フランスでほとんどの赤ちゃんや子どもが持つ「ドゥドゥ」をご存知ですか?日本では、Eテレで放送中のアニメ『うっかりペネロペ』で、主人公がいつも抱えているうさぎのドゥドゥを見た方もいるかもしれませんね。フランスの育児におけるドゥドゥの需要性や役割をご紹介します。
フランス人の子育てに欠かせないドゥドゥとは?
日本語でひと言に訳すのは難しいのですが、できるだけ簡単に説明すると「子どもが持っていると安心できるお気に入りのぬいぐるみ」のことです。
子どもにとって安心できる、いわばママやパパの代わりのような存在です。そのため、遊ぶときや出かけるとき、寝るときなど、四六時中、肌身離さず持っています。
ぬいぐるみだけでなく、衣類やタオルの場合も
モノであればいいので、ぬいぐるみ以外にも、お母さんの衣類やタオル、ガーゼ、枕などさまざまなケースがありです。筆者は以前、フランスの公園でシーツと一緒に遊ぶ子どもを見かけたことがあったのですが、そのシーツが実はその子のドゥドゥだったということもありました。
子どもによってはドゥドゥをひとつでなく複数持っていることもあり、日替わりで違うドゥドゥを持ってくる子もいます。
保育園、幼稚園では必須の持ち物
子どもを保育園やシッターさんに預けるケースが多いフランス。パパママと離れている間も子どもが安心できるよう、ドゥドゥをお供させているのです。
どうしてドゥドゥを持たせるの?
フランスでは心理学者がドゥドゥを「objet transitionnel(過渡期の対象)」と位置付けています。子どもが親以外の他者の存在を認識しはじめる生後8カ月頃から、親がいない場でも親代わりとしてドゥドゥを持たせることで子どもの自立を促すとされています。
「フランスの子どもはひとりで寝る」といわれますが、正確には「ドゥドゥと一緒に」で寝ています。ひとりで寝るときでもドゥドゥがいれば安心なのです。

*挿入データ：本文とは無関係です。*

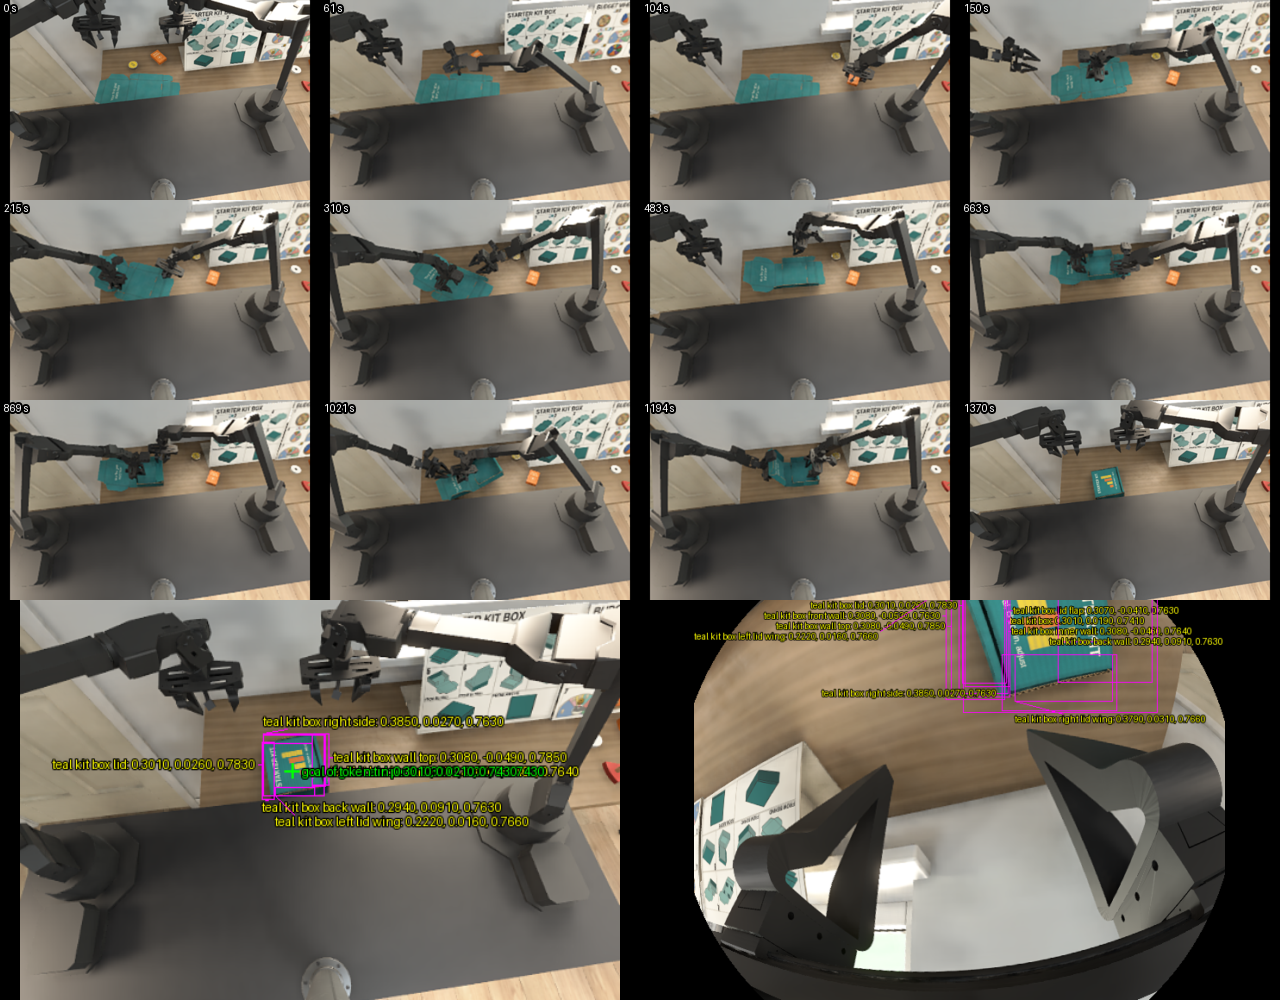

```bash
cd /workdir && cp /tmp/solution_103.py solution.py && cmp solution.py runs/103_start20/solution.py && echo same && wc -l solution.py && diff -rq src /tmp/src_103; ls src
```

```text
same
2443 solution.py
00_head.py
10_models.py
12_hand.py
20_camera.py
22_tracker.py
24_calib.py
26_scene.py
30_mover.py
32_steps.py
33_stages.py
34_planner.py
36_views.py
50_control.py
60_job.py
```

フランスでは、子どもはひとりで寝る、卒乳が早い、すぐ働きに出るママが多い、託児所を利用するケースも多い、などの社会的・文化的な理由もあって、ドゥドゥがよく活用されています。子どもにとっては親の愛情代わりともいえるでしょう。
ドゥドゥとはいつまで一緒に過ごす?
ドゥドゥを「いつ」卒業すべきかというのは決まっておらず、その子がドゥドゥを必要としなくなったときが、卒業するタイミングだそうです。決めるのは親ではなく、あくまでもその子自分自身。
平均的には小学校に入る前、6歳ぐらいまでにドゥドゥは要らなくなるという子が多いですが、10歳ぐらいまで必要とする子もいます。
親にとっては頼れる育児のパートナー
フランスのドゥドゥは「子どものため」の存在ではありますが、ひとりで寝るのを助けたり、遊び相手だったりと、万能な存在。子育てをより円滑にラクにするという意味で、親にとってもかなり役立つ育児のパートナーといえます。